There is no portion of Sheridan's political life which is more honorable than his services to freedom during the stormy period between 1793 and 1801. It was a time of extreme opinions. The French Revolution had unsettled the largest intellects of the age, and seditious and despotic principles clashed violently against each other. The Tories, to preserve order, seemed bent on destroying freedom; and the radicals, enraged at the attacks on freedom, or deluded by the abstract commonplaces of the French school, overlooked order in their struggle against oppression. Fox, Sheridan, Grey, Tierney, Erskine, were the nucleus of a legal opposition to the ministry, and, at the head of a small minority of Whigs, defended the free principles of the constitution against the court, the administration, and popular clamor. Sheridan adhered generally to his party, though he contrived to escape some of their glorious unpopularity by giving a hearty support to the government on a few trying occasions.
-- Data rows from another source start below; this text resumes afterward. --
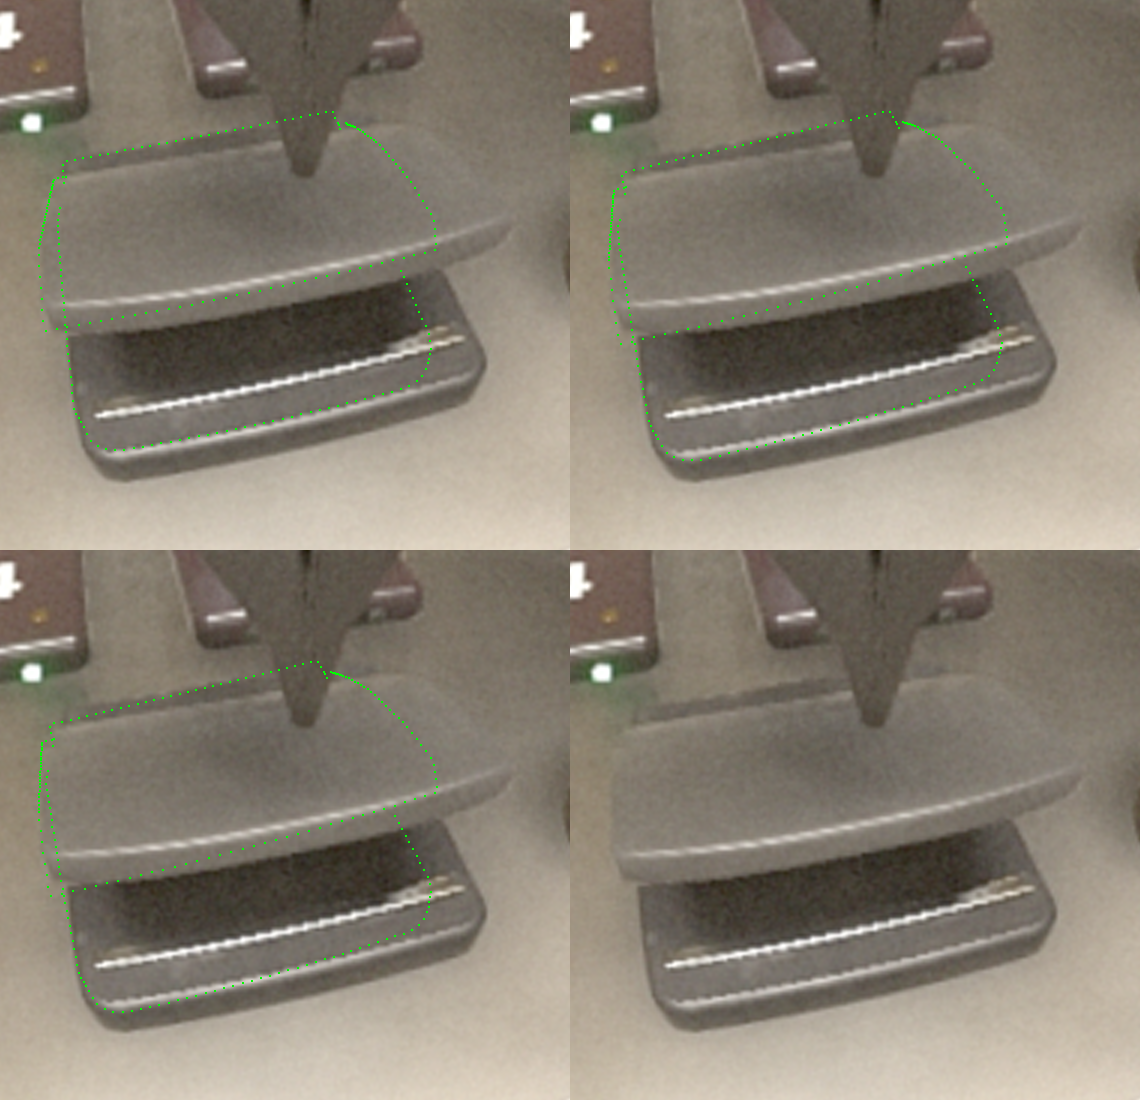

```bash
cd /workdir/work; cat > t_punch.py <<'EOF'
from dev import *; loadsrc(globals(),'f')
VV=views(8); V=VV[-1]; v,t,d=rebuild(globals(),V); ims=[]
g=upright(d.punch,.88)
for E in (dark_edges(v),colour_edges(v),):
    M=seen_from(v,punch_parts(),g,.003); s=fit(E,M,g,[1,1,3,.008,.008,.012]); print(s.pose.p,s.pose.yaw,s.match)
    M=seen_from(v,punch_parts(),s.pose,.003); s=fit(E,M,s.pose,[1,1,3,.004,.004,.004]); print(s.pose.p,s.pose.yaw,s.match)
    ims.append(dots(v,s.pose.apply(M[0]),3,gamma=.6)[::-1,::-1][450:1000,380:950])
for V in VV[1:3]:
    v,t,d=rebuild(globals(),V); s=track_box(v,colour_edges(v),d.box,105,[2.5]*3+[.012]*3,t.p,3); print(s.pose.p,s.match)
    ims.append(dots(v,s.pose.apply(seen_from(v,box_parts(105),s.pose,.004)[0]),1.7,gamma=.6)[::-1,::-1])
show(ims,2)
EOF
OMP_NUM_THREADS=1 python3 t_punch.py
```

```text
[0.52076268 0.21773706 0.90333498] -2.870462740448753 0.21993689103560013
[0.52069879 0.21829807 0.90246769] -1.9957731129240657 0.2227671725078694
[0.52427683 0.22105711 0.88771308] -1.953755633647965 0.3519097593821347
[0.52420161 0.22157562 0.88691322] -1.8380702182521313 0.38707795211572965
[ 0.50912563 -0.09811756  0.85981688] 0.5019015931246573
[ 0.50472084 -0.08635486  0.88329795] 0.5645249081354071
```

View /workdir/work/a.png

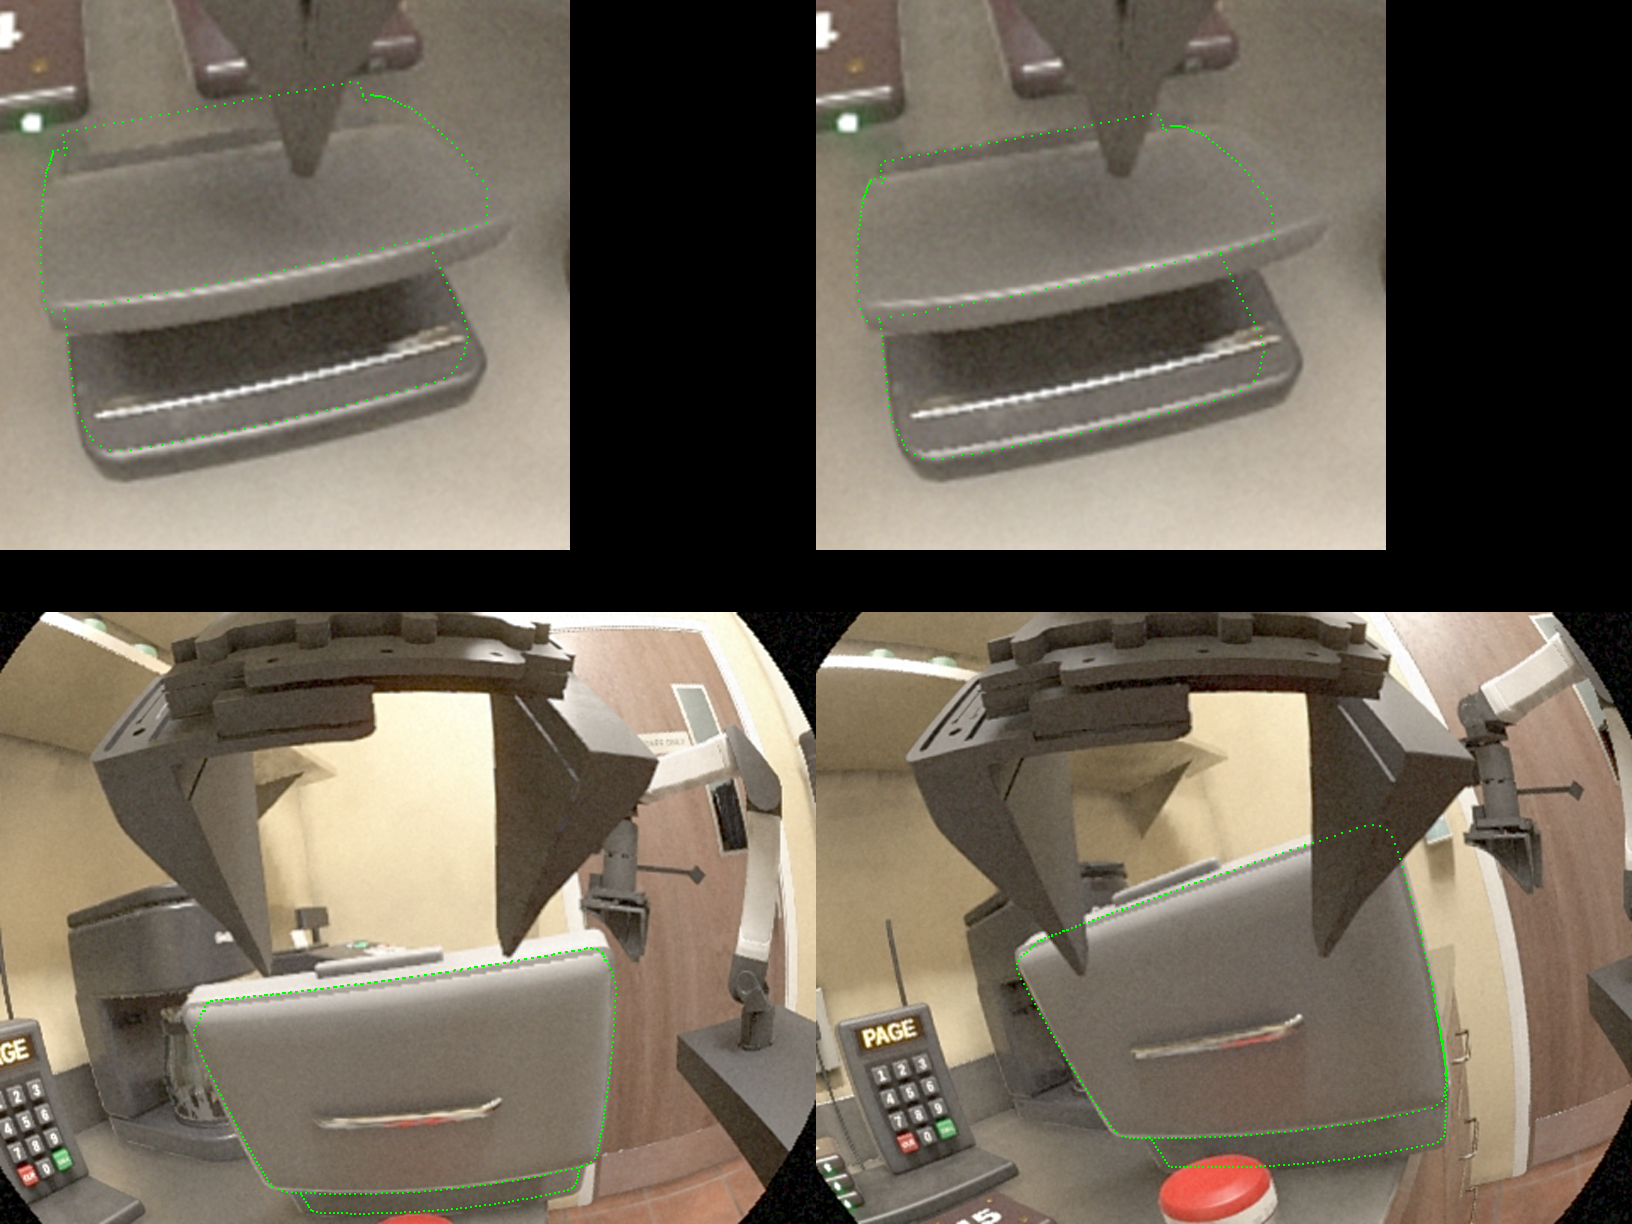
His various speeches during this period display his usual brilliancy, with passages here and there of powerful declamation. It is needless to say that his dissipation and debts were on the increase. His patriotism was not allowed to dull the edge of his sensuality. In his habits of mystification, too, in the preparation of his speeches, he displayed his customary cunning. In 1794, when called upon, as one of the prosecutors of Hastings, to reply to Mr. Law, he spent two or three days in such close application to reading and writing, as to complain to a friend of having motes in his eyes. When he entered Westminster Hall, he was asked by one of his brothermanagers for his bag and papers. He answered, that he had none, and must get through with his speech as he best might;

"he would abuse Ned Law, ridicule Plumer's long orations, make the court laugh, please the women, and, in short, go triumphantly through his task." Much to the surprise of the managers, he succeeded admirably.